11. Course contre la montre
Je presse le pas en regardant ma montre. Je n'ai plus à hésiter, plus maintenant. Je veux saisir cette opportunité, parce qu'une occasion comme celle-là n'arrive pas tous les jours.
Je n'aurai qu'à ignorer ce qu'il provoque chez moi, je n'aurai qu'à me fixer un objectif. Voilà, c'est ça ! Je vais tâcher d'en apprendre le plus possible, il n'est pas le Prince de l'Argile pour rien. Je l'ai bien vu, une seule expérience a suffi à ce que je produise un travail que je n'avais jusque-là pas réussi à créer. Bien que je l'aie détruite...
La moiteur de cette fin d'après-midi, mêlée à la rapidité de mes pas, m'assoiffe. Je devrais calmer le rythme, mais je sais que si j'arrive en retard, je n'aurai pas de seconde chance.
C'est alors que je me rends compte que je ne suis plus effrayée, mais excitée à l'idée de l'aventure qui m'attend. Je voudrais déjà être à New York, dans sa galerie, je voudrais déjà apprendre, et... Des images de mes mains sur sa peau s'impriment devant mes yeux, me tordant le ventre. Non, je dois me focaliser sur mon objectif. Il est bien trop à part, inaccessible...

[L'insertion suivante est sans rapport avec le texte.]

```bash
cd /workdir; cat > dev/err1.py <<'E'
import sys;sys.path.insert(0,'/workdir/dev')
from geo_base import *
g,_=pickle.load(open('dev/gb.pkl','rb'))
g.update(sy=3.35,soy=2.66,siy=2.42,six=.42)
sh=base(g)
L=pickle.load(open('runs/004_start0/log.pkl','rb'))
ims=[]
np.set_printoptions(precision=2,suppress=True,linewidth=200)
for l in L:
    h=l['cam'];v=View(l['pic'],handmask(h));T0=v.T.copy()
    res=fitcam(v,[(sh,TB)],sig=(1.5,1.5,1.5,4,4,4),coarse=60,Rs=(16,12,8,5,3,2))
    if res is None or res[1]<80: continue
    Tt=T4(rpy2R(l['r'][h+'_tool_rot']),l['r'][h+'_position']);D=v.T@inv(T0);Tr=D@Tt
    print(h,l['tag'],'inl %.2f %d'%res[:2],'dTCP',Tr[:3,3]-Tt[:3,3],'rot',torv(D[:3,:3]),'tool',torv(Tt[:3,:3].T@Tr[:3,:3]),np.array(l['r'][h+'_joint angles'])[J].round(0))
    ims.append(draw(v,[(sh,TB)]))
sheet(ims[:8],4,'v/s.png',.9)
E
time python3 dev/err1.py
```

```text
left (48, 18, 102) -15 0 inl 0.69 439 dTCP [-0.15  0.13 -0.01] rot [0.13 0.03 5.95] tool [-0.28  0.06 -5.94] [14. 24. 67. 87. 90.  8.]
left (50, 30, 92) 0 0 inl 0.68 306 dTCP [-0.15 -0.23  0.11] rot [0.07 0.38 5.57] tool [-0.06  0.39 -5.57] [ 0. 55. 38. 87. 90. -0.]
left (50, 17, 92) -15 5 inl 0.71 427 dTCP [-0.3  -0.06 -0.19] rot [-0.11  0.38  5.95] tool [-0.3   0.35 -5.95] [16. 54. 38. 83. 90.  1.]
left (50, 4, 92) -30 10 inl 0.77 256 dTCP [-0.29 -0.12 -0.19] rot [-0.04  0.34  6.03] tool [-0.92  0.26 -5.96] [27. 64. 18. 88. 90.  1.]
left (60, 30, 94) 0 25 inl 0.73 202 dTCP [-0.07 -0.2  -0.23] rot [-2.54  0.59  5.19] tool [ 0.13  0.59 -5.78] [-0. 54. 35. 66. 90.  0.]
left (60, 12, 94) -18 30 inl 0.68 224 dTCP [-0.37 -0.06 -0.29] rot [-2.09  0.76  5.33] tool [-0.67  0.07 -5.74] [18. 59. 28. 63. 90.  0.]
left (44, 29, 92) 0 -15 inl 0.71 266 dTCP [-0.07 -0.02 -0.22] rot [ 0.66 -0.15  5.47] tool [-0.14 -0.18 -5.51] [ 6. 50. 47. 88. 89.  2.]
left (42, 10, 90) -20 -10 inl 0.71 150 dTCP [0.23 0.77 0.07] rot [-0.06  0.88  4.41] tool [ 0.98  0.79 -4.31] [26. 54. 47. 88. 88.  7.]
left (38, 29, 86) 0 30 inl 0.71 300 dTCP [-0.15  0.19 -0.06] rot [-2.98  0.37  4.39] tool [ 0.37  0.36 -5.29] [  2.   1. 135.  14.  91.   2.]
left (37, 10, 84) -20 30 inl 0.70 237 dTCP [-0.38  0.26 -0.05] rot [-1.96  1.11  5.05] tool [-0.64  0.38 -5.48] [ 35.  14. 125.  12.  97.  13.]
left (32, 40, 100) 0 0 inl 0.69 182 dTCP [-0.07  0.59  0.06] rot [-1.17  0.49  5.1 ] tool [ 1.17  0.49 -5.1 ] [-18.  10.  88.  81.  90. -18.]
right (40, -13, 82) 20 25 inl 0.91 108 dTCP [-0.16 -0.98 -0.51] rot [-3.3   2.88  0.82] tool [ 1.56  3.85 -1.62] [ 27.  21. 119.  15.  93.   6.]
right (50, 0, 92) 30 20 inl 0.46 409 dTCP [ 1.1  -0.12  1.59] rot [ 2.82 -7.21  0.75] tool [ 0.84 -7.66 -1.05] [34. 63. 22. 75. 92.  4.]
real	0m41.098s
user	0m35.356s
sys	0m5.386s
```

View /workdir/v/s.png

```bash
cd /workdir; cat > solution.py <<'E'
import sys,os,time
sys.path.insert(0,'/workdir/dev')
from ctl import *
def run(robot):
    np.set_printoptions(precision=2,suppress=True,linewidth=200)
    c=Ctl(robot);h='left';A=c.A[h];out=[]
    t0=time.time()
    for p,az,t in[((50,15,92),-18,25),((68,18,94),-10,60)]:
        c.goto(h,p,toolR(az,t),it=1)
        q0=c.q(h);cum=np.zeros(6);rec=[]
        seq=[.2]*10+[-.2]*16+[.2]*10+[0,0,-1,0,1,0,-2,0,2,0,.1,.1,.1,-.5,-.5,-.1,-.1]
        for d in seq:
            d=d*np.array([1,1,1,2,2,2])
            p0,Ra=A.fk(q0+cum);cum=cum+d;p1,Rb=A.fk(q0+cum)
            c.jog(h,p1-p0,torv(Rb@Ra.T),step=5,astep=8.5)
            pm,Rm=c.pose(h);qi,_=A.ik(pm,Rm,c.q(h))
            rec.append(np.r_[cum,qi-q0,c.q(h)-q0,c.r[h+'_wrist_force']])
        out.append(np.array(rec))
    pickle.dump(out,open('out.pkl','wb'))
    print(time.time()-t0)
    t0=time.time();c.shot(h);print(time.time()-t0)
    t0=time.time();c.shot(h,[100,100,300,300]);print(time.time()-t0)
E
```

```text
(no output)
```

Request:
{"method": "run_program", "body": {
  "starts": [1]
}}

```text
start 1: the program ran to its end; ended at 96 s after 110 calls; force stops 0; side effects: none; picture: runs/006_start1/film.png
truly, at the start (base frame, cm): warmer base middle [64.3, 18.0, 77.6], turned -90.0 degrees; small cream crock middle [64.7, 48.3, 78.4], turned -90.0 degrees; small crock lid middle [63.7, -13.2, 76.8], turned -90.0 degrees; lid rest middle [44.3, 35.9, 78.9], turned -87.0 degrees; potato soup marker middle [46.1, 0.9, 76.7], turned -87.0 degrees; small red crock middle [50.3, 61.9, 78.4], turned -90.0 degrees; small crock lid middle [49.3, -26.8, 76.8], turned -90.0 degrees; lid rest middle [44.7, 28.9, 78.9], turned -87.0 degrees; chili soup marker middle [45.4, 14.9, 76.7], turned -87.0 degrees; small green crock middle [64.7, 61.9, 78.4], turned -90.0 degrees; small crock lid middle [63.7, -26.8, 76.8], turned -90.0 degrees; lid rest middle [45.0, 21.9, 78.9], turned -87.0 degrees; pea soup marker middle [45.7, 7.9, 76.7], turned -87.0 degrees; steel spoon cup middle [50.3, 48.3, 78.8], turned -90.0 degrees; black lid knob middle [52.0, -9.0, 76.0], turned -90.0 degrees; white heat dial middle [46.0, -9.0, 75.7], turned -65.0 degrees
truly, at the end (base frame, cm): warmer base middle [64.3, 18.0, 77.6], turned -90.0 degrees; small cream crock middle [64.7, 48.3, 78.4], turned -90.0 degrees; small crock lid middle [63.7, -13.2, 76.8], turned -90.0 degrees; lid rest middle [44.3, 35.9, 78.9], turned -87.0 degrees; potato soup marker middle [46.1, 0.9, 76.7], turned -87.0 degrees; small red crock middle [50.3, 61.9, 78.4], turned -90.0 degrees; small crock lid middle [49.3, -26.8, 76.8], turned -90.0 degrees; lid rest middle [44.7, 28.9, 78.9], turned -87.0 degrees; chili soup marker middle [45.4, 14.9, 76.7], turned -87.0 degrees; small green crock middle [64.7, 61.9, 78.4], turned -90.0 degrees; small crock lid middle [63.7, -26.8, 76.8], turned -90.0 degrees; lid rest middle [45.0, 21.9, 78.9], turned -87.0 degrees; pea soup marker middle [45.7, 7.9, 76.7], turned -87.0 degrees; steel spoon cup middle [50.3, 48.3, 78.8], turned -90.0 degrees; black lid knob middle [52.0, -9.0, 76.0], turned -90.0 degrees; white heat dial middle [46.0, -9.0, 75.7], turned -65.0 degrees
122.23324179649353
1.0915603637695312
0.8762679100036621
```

J'arrive enfin devant mon immeuble et pousse vivement la porte. Je monte en sautillant les marches qui mènent jusqu'à mon étage. Ma fébrilité me fait perdre mes clés deux fois. J'arrive finalement à ouvrir la porte et suis envahie par la panique. Je vais faire quoi de ma chambre ? D'accord... On se calme, la chambre est payée jusqu'à la rentrée. Ce stage commence plus tôt donc je devrais être rentrée une semaine avant de devoir rendre mes clés.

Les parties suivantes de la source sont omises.